Long-term investment: public banks at the center of the game
- Paris Tech Review - Franck Silvent
- 24 févr. 2016
- 3 min de lecture
In developed countries, particularly in Europe, investment has been sluggish since the 2008 crisis. And yet, money is abundant and there are many needs, especially in regard to long-term, growth-enhancing investments. But private investors are paralyzed. Is there any way out of this down-beat economic environment? Institutional investors are at the center of the game. Among them, public banks and deposits funds can play a significant role. How have these secular institutions returned in the spotlight?
Even though on a global level, the world is flush with liquidity, investment dynamics are very different depending on geographical areas. As observed during the past fifteen years, there is a marked contrast between developed and emerging economies. Investment reaches 33% of GDP in India and 49% in China, against 20% in the US and 17% in the UK (2013 figures).
This trend is expected to continue during two or three decades: it reflects an economic catching up characterized both by an investment effort and the hope of better returns – a phase of expansion, similar to the one experienced by Western Europe after 1945. But this explanation isn’t enough. The 2008 crisis further increased the gap, causing a real failure of investment in a number of developed countries.
This is especially true in Europe. According to Eurostat, between 2008 and 2013, investment decreased by 11% in the 28 member states of European Union and by 12% in the eurozone. European countries most affected by the crisis have suffered a violent contraction in gross fixed capital formation: Italy (–25%), Portugal (–36%), Spain (–38%), Ireland (–39%), Greece (–64%). Against this bleak backdrop, France is an exception, with a stable and relatively high investment rate (22% of GDP). As for Germany, which stood out in the early 2000s by a low rate of investment, it is one of the few European countries where investment has increased since the crisis (+7% in value, 2% in volume).
This weak investment severely undermines economic growth, both in the short and long term. In the short term, less investment translates into less demand addressed to firms. In the long term, it accelerates the aging of infrastructure and production facilities, i.e. the production potential fading out, and thus erodes competitiveness. Economic uncertainties always slow down private investment and public investment is stopped in most countries, because of the focus on reducing deficits and reorganizing public spending.

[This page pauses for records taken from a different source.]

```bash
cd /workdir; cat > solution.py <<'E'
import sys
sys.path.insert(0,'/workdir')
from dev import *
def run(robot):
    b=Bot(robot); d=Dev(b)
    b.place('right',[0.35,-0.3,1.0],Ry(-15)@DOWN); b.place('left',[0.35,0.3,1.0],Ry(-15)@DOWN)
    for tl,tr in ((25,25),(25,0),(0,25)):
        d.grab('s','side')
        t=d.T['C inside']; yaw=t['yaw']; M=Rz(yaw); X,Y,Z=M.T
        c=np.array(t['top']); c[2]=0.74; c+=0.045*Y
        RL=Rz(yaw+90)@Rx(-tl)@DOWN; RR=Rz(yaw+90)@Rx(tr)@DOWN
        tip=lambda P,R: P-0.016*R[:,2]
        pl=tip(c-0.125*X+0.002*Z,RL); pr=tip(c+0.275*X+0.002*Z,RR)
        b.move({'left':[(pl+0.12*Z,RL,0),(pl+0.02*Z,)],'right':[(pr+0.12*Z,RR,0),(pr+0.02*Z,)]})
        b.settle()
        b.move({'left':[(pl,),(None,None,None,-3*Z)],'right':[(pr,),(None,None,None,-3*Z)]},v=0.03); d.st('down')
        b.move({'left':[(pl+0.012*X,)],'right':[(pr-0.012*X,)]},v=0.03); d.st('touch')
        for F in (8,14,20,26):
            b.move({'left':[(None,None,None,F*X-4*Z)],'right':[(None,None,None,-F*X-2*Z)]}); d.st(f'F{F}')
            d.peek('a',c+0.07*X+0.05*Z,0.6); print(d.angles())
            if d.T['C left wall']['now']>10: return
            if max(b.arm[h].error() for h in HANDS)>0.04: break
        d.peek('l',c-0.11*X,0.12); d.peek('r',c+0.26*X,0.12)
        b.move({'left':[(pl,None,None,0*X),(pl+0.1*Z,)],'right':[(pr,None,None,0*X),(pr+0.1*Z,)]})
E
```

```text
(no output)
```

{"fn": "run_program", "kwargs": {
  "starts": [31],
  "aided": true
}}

And yet, there still are many investment needs. Major transitions are at work in many fields – energy, demography, the economy – and call for new investments: energy efficiency and environmental protection, adaptation of living spaces (including housing for an aging population), but also investments in the human capital, R&D and innovation. In the United States and Germany, economists regularly point out the investment shortfall in public infrastructure. Elsewhere, other projects suffer from a lack of capital. When the Juncker investment plan was adopted on December 18, 2014 at the European Council, over 2,000 projects awaiting 1,300 billion euros of funding were identified.
Where and how will the necessary resources to fund these investments be found? How can savings be transformed into long-term investment when savers’ profitability requirements are increasingly short-sighted and when the evolution of prudential regulations has led some long-term investors, such as insurance companies, to withdraw from markets such as real estate? How can investments be made for future growth when everyone, households, businesses, governments, think first about resolving their immediate challenges?
The model offered by deposit funds and national public banks offers an answer to these questions. For their mission is to invest by serving economic growth in the long term.